Bleg: testing algebraic integrality by computer.

Update 2: we’ve found a nice answer to our question. Maybe it will appear in the comments soon. –Scott M

Scott, Emily, and I have an ongoing project optimistically called “The Atlas of subfactors.” In the long run we’re hoping to have a site like Dror Bar-Natan and Scott’s Knot atlas with information about subfactors of small index and small fusion categories. In the short run we’re trying to automate known tests for eliminating possible fusion graphs for subfactors.

Right now we’re running into a computational bottleneck: given a number that is a ratio of two algebraic integers how can you quickly test whether it is an algebraic integer? Mathematica’s function AlgebraicIntegerQ is horribly slow, and we’re not sure if that’s because it’s poorly implemented or whether the problem is difficult. So, anyone have a good suggestion? After the jump I’ll explain what this question has to do with tensor categories (and hence subfactors which correspond to bi-oidal categories as I’ve discussed before).

To whet your appetite, here’s an example. Is a/b, where

a=-293 \lambda^{11}+4624 \lambda^9-23668 \lambda^7+50302 \lambda^5-44616\lambda^3+14017 \lambda

b=131\lambda^{10} - 2033 \lambda^8 + 9974\lambda^6-18951\lambda^4+12233 \lambda^2-1475

and where \lambda is the largest real root of

1 - 58 x^2 + 175 x^4 - 186 x^6 + 84 x^8 - 16 x^{10} + x^{12},

an algebraic integer? Mathematica running on Scott’s computer (using the builtin function AlgebraicIntegerQ) takes more than 5 minutes to decide that it is.

Update: Thanks to David Savitt for pointing out that both this example and an earlier one are answered instantly by MAGMA. Blegging is already working. But what’s the trick? Is it something we can teach Mathematica quickly? –Scott M

By to why we care.

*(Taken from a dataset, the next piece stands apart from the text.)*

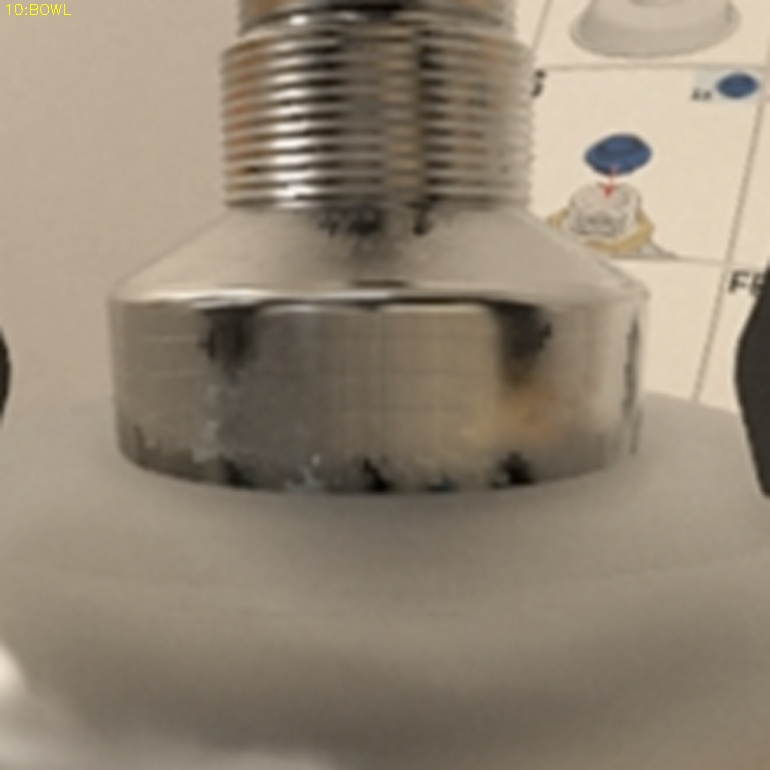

Suppose you have a semisimple tensor category. The tensor product turns its Grothendieck group into a ring, and the basis of simple objects gives this ring a distinguished basis of simple objects. If the tensor category has duals, then this basis also has an involution such that XX* = 1+other terms and such that XY has no 1’s in it at all for Y other than X*. We’ll call such a ring a fusion ring.

Choose your favorite simple object X. For simplicity we’ll assume that X is self-dual. Then we can build a fusion graph whose vertices are the basis of simple objects such that A and B are connected by a number of edges coming from the coefficient of B in AX. If X is a tensor generator and the tensor category has some nice positivity properties, then \dim X is the largest eigenvalue of the adjacency matrix of this graph. As such it is automatically an algebraic integer. Similarly, by considering the fusion graphs built from other objects in the category you can see that all of the dimensions must also be algebraic integers. However, the dimensions of the other simple objects can be read off from the original graph by looking at a normalized eigenvector for the adjacency matrix of the fusion graph from X corresponding to the eigenvalue \dim X.

So suppose we start with some fusion graph and we want to know if it comes from some fusion ring. One test is to compute all the dimensions of the other objects and see if they are algebraic integers. If they aren’t, then the graph can’t have come from a fusion ring

In Scott’s example above the relevant graph is:

The dimension that he mentions corresponds to the lowest vertex in the graph.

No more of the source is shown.